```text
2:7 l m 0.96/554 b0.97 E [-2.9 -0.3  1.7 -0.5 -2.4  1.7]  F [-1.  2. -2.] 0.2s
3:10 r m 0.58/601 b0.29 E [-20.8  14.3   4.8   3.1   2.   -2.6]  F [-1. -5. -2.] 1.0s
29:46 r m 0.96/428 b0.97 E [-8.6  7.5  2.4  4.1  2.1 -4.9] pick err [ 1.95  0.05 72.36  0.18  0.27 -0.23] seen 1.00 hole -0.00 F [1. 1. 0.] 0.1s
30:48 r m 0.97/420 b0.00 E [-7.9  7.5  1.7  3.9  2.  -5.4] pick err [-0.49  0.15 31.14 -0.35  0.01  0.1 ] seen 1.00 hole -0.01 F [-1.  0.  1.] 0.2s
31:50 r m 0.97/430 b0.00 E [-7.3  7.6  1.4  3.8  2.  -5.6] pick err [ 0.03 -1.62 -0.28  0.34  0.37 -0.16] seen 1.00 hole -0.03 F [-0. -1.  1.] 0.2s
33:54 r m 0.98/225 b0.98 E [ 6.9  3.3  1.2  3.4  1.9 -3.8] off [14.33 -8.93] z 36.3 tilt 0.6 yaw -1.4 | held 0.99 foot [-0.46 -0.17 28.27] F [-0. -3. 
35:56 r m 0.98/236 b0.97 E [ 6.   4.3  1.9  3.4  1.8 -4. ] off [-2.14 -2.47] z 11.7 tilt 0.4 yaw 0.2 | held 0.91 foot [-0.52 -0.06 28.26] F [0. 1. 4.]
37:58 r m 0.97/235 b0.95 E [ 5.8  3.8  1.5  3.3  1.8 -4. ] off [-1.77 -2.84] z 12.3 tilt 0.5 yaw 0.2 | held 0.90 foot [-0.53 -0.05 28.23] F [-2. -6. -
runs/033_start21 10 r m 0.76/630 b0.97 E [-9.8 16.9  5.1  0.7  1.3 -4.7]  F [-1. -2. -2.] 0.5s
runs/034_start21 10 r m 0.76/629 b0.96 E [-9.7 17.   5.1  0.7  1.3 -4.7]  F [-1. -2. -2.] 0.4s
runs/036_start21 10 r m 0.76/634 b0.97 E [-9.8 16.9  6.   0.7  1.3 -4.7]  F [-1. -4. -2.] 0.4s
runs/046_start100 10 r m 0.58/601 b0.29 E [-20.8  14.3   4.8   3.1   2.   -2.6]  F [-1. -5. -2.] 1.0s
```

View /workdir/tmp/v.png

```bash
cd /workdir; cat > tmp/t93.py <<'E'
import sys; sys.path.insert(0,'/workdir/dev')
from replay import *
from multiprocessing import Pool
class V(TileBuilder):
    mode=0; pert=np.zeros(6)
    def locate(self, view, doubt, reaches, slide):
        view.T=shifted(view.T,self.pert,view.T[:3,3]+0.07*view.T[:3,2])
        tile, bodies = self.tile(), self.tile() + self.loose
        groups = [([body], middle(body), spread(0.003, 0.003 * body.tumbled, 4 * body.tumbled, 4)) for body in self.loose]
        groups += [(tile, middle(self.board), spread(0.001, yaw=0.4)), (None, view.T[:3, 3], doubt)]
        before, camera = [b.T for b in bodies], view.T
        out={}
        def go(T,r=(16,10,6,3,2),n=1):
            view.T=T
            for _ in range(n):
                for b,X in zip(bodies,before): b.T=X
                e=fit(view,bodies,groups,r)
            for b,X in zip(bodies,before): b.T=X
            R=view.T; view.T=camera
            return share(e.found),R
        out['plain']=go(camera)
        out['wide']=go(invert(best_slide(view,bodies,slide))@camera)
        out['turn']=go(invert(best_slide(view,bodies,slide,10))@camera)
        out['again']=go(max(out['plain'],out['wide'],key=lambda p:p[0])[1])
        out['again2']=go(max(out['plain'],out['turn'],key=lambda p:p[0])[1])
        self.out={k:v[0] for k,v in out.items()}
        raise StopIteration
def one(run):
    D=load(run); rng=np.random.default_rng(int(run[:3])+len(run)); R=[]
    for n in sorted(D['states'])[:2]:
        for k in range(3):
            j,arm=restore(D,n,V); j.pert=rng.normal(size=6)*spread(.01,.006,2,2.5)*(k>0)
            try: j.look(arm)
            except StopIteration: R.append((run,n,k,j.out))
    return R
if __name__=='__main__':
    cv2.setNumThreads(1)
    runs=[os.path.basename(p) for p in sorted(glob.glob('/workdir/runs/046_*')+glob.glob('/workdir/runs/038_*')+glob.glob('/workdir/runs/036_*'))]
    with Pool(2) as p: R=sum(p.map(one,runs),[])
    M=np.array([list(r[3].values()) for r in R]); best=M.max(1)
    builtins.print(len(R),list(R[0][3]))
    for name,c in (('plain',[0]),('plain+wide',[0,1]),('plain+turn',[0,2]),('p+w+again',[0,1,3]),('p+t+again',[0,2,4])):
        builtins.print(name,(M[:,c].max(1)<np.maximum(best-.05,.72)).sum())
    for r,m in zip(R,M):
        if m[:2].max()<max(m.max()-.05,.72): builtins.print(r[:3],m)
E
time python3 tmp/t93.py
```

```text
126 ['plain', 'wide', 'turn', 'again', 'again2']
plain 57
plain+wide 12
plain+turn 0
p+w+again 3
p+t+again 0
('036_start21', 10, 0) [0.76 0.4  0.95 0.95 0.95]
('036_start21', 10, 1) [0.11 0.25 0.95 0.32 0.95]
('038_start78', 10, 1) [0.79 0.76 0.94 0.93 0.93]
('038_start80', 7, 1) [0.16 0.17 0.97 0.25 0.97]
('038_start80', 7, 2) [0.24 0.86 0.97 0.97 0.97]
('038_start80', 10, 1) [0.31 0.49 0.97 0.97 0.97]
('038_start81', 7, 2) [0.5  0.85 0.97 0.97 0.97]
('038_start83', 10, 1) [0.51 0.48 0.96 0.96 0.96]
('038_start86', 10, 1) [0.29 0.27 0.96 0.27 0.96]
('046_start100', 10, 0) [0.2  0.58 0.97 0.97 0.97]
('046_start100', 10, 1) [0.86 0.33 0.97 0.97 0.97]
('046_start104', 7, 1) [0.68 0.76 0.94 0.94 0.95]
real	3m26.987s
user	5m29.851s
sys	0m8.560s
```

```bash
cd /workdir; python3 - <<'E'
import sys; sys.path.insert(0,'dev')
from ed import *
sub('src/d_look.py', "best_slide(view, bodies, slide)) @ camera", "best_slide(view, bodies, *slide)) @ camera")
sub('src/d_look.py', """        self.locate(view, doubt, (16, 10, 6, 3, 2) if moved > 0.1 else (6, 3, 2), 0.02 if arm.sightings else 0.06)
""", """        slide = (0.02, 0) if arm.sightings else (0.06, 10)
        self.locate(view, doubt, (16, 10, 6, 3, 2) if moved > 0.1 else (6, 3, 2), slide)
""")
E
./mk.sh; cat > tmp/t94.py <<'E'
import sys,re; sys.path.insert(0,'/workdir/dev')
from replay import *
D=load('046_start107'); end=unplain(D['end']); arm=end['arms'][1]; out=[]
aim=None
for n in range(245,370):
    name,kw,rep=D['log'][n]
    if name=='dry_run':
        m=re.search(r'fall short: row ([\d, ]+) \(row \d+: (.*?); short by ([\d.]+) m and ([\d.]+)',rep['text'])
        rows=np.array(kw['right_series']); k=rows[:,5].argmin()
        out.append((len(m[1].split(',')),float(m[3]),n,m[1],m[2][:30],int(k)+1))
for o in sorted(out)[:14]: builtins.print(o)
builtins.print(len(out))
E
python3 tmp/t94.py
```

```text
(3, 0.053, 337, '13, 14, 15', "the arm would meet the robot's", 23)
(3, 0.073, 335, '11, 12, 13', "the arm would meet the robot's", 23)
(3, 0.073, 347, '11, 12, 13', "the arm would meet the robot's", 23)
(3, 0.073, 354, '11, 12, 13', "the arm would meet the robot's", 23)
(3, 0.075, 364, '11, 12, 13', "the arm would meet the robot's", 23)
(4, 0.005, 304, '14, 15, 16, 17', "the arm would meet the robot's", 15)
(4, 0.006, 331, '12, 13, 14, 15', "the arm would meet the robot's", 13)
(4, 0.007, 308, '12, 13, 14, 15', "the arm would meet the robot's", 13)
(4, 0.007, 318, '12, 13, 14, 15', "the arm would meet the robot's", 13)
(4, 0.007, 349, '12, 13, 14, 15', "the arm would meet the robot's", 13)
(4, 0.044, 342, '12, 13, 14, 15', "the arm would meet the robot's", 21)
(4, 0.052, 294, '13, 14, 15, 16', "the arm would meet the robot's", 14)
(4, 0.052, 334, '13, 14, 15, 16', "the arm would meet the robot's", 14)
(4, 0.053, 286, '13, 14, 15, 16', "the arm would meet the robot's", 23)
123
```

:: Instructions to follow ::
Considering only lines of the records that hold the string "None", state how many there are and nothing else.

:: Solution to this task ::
2